Pittsburgh is deserted. The city streets and sidewalks that were once bustling with people and commerce are eerily silent. The metal and stone skyscrapers that stood proudly as Downtown’s signature skyline are wrapped in green vines, moss and trees. Inoperable cars litter streets and block ramp accesses. Somehow, traffic is a nightmare even after the apocalypse.
Only something as catastrophic as the Rooney family moving the Steelers to Ohio could cause such a mass exodus. This was caused by something more destructive: a deadly fungal spore that has infected and wiped out much of the world’s population.
This is “The Last of Us,” a 2013 game developed by Naughty Dog for PlayStation 3. Regarded by many to be one of the finest games of the previous console generation, the game explores what happens to humanity after large-scale disaster. USA Today called it an “incredible journey” and IGN.com said it was a “true feat” in their respective reviews last year. Even the box art rightfully boasts its 200-plus game-of-the-year awards.

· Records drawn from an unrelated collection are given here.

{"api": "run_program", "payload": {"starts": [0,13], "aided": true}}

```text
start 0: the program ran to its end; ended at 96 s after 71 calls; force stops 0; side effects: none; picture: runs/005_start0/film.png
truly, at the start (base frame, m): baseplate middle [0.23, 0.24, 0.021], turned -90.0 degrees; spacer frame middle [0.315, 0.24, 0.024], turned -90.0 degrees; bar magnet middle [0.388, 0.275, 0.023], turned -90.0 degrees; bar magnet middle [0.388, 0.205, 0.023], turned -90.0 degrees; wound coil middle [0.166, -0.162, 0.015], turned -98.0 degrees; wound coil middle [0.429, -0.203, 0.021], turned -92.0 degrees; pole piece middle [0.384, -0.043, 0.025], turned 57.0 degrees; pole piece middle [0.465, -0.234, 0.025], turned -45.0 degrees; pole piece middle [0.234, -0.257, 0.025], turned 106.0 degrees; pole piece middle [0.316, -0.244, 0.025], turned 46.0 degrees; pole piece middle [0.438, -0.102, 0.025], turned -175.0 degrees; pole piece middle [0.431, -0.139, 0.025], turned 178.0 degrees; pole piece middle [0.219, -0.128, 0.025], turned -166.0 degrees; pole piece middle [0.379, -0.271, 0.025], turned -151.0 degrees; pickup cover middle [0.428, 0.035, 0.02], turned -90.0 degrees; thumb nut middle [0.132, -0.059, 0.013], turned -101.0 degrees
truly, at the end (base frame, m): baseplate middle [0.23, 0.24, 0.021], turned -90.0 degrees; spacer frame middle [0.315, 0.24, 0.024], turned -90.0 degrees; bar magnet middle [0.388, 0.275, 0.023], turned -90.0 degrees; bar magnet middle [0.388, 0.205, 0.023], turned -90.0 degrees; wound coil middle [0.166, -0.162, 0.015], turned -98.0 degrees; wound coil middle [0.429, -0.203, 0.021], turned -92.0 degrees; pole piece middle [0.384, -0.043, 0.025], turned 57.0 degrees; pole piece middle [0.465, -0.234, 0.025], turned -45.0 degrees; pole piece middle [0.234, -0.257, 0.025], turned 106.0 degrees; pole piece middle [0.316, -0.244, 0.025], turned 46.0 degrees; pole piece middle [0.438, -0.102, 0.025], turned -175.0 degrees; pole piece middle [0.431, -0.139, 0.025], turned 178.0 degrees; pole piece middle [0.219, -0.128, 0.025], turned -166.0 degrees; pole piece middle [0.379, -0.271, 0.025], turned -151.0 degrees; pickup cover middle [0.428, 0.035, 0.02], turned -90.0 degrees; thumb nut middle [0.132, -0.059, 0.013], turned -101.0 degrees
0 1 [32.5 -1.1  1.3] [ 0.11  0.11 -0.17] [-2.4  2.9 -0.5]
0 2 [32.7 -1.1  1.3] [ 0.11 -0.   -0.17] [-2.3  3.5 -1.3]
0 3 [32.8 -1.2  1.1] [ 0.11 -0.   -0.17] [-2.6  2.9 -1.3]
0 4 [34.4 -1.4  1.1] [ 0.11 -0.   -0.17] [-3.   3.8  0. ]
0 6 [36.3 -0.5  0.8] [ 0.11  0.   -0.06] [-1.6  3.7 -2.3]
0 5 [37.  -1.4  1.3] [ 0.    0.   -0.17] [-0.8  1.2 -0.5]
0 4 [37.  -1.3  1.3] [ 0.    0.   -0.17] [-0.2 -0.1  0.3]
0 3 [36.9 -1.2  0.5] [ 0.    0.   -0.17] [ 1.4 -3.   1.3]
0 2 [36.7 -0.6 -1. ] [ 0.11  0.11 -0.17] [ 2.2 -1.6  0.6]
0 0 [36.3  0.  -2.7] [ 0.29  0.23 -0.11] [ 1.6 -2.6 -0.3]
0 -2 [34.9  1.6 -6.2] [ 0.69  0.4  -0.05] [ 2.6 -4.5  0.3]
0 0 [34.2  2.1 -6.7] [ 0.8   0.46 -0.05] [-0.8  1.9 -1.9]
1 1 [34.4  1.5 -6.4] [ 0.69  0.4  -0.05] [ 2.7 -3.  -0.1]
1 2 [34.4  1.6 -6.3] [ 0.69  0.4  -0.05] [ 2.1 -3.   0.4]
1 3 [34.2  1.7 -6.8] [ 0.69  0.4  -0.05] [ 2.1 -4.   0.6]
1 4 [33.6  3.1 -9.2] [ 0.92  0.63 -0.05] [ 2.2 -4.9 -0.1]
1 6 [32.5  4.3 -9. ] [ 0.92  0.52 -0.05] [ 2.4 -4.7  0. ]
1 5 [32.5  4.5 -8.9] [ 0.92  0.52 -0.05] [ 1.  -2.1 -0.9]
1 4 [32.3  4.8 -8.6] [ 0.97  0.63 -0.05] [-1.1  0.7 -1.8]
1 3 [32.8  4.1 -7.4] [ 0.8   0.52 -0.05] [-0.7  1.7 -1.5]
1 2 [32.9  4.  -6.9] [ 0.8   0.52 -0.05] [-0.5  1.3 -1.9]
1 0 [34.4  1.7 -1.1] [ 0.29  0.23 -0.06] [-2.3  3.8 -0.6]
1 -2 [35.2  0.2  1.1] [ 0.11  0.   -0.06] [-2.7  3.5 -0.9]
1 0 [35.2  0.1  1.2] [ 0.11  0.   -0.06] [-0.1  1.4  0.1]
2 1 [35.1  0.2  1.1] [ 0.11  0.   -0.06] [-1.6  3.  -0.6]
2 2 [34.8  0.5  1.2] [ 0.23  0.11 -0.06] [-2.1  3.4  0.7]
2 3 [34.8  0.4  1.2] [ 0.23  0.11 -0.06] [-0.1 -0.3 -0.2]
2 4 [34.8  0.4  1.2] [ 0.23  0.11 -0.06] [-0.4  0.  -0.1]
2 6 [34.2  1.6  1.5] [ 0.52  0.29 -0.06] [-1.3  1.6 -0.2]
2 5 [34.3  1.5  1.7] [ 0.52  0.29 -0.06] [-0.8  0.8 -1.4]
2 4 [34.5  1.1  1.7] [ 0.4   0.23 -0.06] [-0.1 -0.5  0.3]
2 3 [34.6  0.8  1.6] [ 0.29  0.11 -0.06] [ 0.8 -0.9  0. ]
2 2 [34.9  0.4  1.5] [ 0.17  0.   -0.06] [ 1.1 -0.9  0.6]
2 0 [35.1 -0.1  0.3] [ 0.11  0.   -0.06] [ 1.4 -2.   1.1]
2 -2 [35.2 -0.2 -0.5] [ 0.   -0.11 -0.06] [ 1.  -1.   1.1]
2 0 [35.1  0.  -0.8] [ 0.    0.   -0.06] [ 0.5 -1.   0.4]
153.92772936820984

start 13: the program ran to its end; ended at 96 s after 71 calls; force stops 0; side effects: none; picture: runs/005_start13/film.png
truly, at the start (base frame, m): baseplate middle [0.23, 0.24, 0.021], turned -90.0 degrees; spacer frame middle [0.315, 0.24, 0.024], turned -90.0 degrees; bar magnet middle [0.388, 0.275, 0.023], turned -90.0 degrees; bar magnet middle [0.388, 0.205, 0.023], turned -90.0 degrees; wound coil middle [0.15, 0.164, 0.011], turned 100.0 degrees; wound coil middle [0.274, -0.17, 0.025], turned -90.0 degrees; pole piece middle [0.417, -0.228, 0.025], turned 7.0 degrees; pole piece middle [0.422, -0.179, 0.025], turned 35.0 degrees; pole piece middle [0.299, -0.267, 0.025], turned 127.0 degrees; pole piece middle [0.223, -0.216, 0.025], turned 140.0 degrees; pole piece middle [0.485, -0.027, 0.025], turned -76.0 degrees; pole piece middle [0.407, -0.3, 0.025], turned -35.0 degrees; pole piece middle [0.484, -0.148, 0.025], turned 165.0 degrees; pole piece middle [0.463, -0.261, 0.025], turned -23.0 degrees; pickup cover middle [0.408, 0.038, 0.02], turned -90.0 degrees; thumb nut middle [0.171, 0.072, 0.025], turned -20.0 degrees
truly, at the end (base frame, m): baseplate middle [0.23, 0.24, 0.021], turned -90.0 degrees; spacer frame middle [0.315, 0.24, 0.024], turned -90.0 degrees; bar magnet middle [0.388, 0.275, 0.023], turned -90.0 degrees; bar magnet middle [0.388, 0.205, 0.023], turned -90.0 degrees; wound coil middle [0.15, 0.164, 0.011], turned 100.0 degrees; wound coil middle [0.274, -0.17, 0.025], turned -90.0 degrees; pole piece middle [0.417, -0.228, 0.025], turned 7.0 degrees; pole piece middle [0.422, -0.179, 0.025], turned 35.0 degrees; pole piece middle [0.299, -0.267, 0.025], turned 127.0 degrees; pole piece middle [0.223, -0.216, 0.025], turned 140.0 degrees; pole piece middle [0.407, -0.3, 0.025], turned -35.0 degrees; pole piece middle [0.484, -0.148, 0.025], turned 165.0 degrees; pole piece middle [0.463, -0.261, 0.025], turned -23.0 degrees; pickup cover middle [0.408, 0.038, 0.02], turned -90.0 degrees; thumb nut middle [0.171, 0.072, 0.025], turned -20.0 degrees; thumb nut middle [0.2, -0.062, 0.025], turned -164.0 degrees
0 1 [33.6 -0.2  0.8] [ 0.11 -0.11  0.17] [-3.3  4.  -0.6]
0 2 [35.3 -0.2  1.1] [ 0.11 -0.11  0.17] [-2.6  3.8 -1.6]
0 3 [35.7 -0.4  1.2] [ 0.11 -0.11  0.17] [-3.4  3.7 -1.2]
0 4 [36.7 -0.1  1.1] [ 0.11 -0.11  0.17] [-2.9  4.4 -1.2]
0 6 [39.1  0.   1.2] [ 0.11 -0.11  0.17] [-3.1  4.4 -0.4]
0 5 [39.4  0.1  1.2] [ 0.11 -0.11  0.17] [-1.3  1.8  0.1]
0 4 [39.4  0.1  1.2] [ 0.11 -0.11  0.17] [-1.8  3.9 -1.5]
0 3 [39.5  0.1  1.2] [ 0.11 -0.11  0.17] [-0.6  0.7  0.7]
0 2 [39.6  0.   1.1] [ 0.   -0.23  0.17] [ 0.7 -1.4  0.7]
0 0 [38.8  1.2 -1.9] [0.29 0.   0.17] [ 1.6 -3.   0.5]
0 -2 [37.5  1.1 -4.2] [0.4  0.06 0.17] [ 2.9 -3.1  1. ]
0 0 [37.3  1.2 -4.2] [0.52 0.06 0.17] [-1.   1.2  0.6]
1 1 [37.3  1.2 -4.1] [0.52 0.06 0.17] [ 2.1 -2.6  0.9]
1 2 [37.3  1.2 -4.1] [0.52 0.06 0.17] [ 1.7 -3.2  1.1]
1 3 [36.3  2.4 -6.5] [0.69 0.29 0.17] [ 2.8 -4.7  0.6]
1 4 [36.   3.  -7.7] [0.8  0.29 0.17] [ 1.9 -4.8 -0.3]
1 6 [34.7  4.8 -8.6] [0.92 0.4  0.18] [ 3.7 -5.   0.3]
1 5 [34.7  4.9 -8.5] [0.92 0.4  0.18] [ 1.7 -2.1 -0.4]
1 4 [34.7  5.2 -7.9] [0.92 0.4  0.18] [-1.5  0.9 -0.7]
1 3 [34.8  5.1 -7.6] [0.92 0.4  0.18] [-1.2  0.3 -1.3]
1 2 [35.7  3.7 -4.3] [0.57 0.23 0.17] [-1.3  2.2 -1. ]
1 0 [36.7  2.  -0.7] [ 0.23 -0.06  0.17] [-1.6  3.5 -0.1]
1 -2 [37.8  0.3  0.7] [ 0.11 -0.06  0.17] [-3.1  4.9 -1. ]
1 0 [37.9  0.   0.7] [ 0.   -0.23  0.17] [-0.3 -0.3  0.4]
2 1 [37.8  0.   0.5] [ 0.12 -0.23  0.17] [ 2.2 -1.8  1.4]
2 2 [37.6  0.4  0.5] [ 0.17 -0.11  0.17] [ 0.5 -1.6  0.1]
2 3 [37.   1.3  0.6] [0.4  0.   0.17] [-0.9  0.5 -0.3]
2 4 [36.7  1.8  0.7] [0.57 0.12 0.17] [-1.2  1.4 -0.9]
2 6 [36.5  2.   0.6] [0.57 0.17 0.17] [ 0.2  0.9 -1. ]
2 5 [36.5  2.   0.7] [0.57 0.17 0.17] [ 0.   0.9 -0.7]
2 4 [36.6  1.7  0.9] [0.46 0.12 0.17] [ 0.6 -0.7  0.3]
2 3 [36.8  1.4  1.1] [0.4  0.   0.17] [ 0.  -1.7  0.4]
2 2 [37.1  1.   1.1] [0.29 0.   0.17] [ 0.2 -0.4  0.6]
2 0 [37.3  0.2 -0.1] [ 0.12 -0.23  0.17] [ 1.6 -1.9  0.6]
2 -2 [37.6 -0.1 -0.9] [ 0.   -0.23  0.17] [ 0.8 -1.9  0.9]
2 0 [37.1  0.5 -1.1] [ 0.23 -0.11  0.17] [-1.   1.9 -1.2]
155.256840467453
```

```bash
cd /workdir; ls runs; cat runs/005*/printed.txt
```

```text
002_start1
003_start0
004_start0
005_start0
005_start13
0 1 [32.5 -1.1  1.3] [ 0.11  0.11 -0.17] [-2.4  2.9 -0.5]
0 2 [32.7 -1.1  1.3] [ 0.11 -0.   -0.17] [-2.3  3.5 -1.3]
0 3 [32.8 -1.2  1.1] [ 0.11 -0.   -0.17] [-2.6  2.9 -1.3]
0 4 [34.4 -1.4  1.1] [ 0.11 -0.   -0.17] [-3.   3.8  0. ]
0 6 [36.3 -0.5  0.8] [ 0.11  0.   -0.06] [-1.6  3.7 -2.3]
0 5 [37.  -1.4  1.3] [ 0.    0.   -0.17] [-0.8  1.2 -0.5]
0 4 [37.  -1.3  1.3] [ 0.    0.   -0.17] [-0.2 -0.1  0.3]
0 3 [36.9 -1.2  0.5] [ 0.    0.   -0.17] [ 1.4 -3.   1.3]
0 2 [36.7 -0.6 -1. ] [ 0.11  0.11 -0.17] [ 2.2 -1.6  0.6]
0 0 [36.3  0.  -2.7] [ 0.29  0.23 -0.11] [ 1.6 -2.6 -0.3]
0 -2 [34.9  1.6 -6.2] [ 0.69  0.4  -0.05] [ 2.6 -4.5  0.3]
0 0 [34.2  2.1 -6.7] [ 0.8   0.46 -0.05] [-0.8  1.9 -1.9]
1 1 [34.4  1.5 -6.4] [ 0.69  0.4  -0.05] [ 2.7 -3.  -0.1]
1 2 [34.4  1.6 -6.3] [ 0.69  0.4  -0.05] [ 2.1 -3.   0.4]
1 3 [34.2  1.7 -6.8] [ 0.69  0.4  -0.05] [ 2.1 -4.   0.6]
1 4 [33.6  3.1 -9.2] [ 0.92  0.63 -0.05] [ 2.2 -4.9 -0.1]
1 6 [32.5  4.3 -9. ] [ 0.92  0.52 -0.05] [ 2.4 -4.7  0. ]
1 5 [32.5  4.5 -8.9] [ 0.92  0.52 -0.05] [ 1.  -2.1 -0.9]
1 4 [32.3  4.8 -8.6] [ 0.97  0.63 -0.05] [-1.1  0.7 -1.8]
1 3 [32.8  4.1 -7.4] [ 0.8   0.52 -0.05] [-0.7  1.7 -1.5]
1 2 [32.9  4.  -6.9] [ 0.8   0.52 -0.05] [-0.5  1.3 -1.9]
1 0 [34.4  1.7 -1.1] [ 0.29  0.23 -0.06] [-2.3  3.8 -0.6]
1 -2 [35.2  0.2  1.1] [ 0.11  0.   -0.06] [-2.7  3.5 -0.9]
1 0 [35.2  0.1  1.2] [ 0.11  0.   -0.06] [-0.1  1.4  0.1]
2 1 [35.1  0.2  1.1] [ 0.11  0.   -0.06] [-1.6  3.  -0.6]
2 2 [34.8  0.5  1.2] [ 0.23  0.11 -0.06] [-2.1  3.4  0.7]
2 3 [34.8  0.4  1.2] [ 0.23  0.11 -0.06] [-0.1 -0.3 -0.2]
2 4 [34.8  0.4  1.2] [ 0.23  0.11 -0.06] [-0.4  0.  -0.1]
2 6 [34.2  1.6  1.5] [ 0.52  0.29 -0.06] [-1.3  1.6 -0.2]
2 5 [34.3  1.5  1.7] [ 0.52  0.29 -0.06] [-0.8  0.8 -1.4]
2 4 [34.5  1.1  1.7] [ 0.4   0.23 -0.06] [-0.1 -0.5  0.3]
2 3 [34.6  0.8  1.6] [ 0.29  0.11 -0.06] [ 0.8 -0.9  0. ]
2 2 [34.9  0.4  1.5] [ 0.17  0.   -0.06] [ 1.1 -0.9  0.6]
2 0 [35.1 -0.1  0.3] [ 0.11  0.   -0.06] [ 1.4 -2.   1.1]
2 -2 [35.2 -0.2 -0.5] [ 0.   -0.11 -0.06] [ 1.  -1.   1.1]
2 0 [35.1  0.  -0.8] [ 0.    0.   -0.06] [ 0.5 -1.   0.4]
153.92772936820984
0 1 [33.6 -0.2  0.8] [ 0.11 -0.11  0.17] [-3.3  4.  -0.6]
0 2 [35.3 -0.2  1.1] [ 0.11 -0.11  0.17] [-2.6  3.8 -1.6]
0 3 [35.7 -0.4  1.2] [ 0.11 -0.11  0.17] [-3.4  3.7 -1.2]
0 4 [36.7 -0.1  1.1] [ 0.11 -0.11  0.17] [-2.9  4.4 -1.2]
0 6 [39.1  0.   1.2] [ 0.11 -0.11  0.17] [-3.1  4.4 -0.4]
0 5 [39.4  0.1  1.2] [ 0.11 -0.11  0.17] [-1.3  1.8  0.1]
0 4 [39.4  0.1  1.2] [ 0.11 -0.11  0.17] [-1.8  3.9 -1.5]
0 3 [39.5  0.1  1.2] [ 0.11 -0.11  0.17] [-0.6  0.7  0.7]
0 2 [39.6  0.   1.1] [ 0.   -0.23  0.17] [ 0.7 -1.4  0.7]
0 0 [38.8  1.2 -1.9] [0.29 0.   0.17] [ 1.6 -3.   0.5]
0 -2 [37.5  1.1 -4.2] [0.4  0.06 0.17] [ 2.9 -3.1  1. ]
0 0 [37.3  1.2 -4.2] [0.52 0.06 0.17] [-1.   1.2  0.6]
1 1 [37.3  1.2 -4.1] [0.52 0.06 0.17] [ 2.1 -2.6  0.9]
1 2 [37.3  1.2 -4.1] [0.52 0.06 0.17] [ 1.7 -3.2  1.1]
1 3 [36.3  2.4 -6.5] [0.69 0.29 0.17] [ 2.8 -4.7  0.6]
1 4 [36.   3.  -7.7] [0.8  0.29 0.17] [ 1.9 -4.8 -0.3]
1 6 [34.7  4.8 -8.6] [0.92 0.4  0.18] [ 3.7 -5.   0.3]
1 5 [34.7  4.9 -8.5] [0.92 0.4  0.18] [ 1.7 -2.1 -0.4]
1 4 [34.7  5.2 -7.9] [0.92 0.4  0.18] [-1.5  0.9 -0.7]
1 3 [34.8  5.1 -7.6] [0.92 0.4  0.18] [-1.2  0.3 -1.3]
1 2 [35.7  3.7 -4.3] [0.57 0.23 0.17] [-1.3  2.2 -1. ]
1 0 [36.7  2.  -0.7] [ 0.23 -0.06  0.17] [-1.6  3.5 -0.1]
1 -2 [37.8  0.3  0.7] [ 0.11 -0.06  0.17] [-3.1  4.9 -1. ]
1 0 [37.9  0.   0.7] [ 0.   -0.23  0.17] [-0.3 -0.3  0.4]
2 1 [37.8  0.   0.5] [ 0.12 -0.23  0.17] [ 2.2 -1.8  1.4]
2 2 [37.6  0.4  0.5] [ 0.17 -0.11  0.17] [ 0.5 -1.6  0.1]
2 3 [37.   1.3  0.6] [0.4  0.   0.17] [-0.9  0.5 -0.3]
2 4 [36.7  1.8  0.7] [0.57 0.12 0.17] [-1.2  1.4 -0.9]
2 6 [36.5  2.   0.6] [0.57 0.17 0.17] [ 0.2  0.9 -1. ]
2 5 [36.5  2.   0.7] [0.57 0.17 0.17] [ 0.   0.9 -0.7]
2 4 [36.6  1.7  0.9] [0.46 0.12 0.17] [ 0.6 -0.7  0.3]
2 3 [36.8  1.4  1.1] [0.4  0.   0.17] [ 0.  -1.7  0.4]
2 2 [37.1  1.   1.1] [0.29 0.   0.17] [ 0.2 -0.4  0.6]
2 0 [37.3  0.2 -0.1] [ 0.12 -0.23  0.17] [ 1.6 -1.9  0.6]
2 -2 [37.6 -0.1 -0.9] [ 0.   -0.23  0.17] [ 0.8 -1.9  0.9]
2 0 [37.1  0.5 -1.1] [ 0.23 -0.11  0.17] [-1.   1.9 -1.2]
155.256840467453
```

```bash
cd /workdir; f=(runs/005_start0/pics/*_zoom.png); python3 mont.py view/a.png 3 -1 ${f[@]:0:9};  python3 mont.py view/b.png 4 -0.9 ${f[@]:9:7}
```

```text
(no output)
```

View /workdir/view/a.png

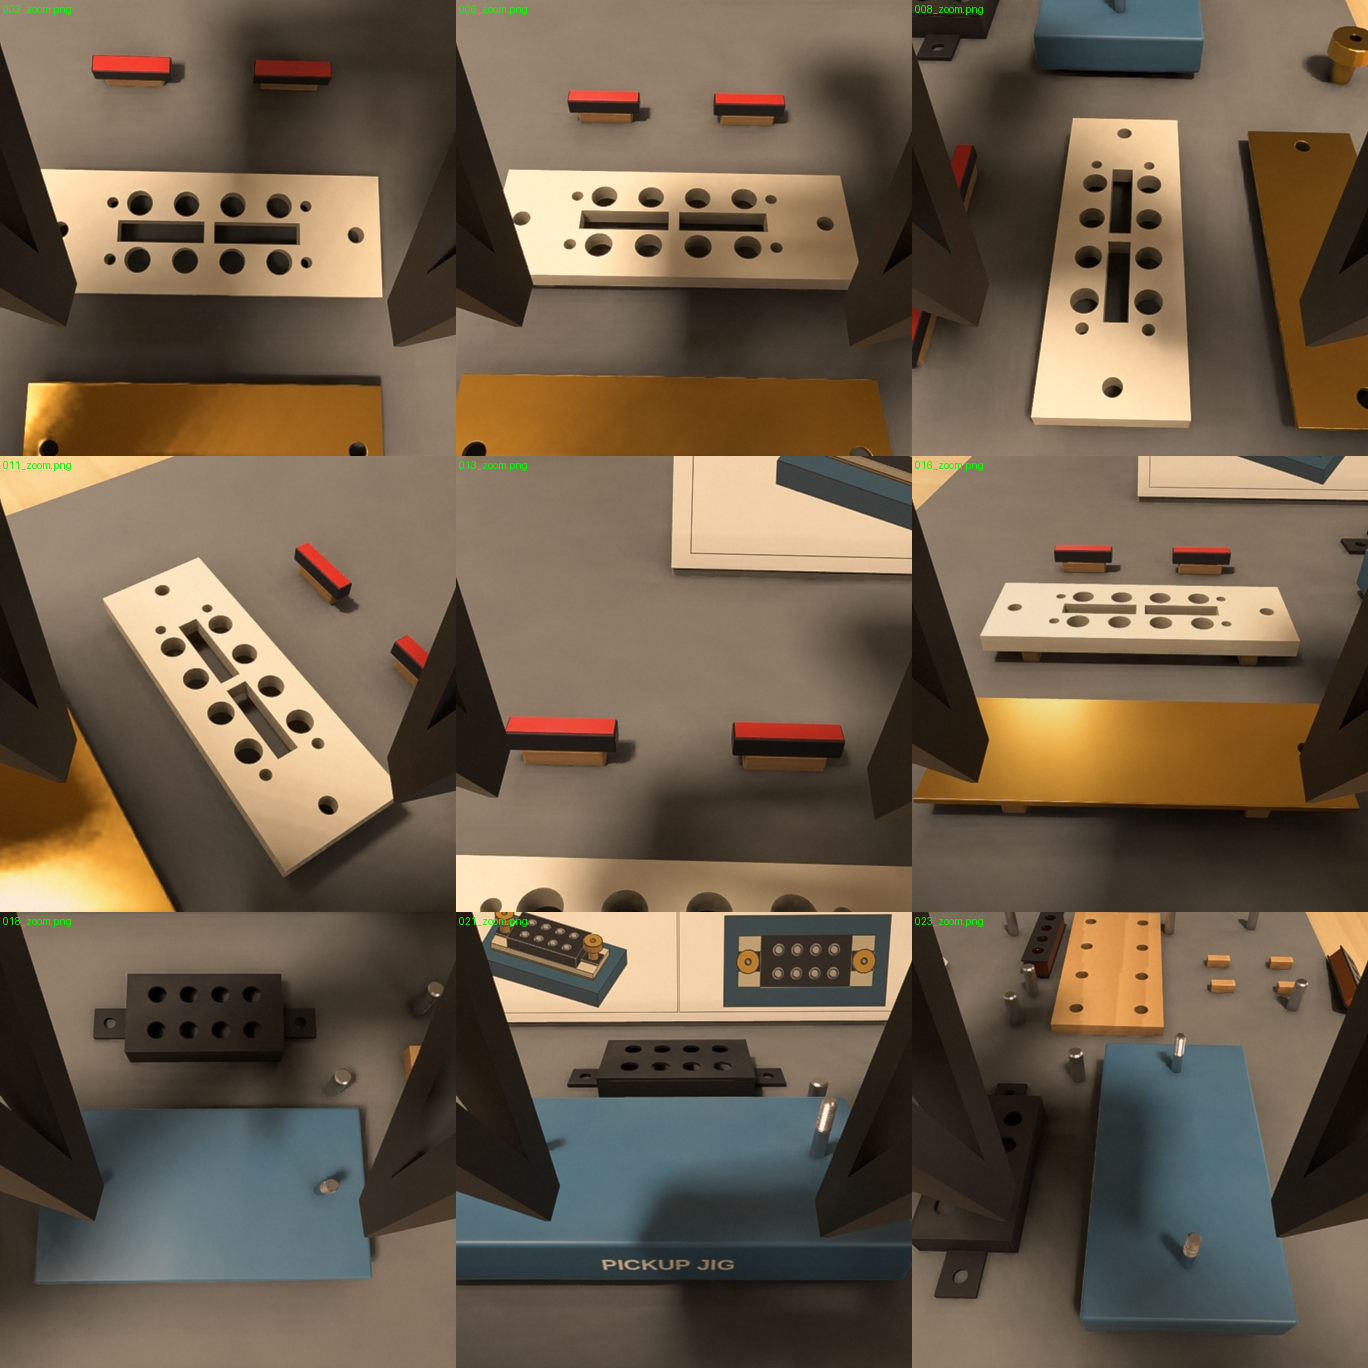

This week, the game is taking a victory lap with “The Last of Us Remastered,” a new version for the PlayStation 4 with updated graphics. This rerelease also includes the downloadable content that was released for the game post-launch.
The story of “The Last of Us” is carried by main characters Joel and Ellie. Ellie is a young girl who is immune to the virus. Joel fills the role of protector while accompanying Ellie on their cross-country journey that may or may not lead to humanity’s salvation. That journey takes the pair on a tour through post-apocalyptic Pittsburgh.
This in-game vision of Pittsburgh isn’t a one-to-one replica of the Steel City. Instead, the artists attempted to capture the many things that make this city unique.
The pair arrives on a rare cloudless day. The sun hits a gray building that resembles the BNY Mellon Building. A few blocks away looms the U.S. Steel Tower. It remains the tallest building in the city, but its monochromatic palette has been enhanced by nature’s overgrown vines. Downtown Pittsburgh has never been this peaceful.
A stroll down what looks like it could be the Boulevard of the Allies brings Joel and Ellie through what’s called Pittsburgh’s Business District. The fictional area looks like Fifth Avenue with some influences from the Cultural District. The sun-soaked, cracked and flooded road stretches into the distance leading to the golden Fort Duquesne Bridge on the horizon.
Joel and Ellie explore the city’s shops and eateries, salvaging what they find along the way. Their goal is to make it to the bridge while avoiding the lawless bandits who have gained control of Downtown.
Amid the carnage and chaos that eliminated nearly the city’s entire population, beauty remains. “The Last of Us” artfully portrays this while using Pittsburgh’s distinctive look as its canvas.
Thanks to the added power of the PS4, “The Last of Us: Remastered” manages to surpass the already stellar visuals of the game’s original release. The remastered version stands as a good excuse to revisit the game. PS4 owners who missed out on the PS3 need little reason to pick it up. “The Last of Us” is one of the rare finds that transcends typical storytelling in the medium. Or just play it to catch a glimpse of Pittsburgh’s possible future.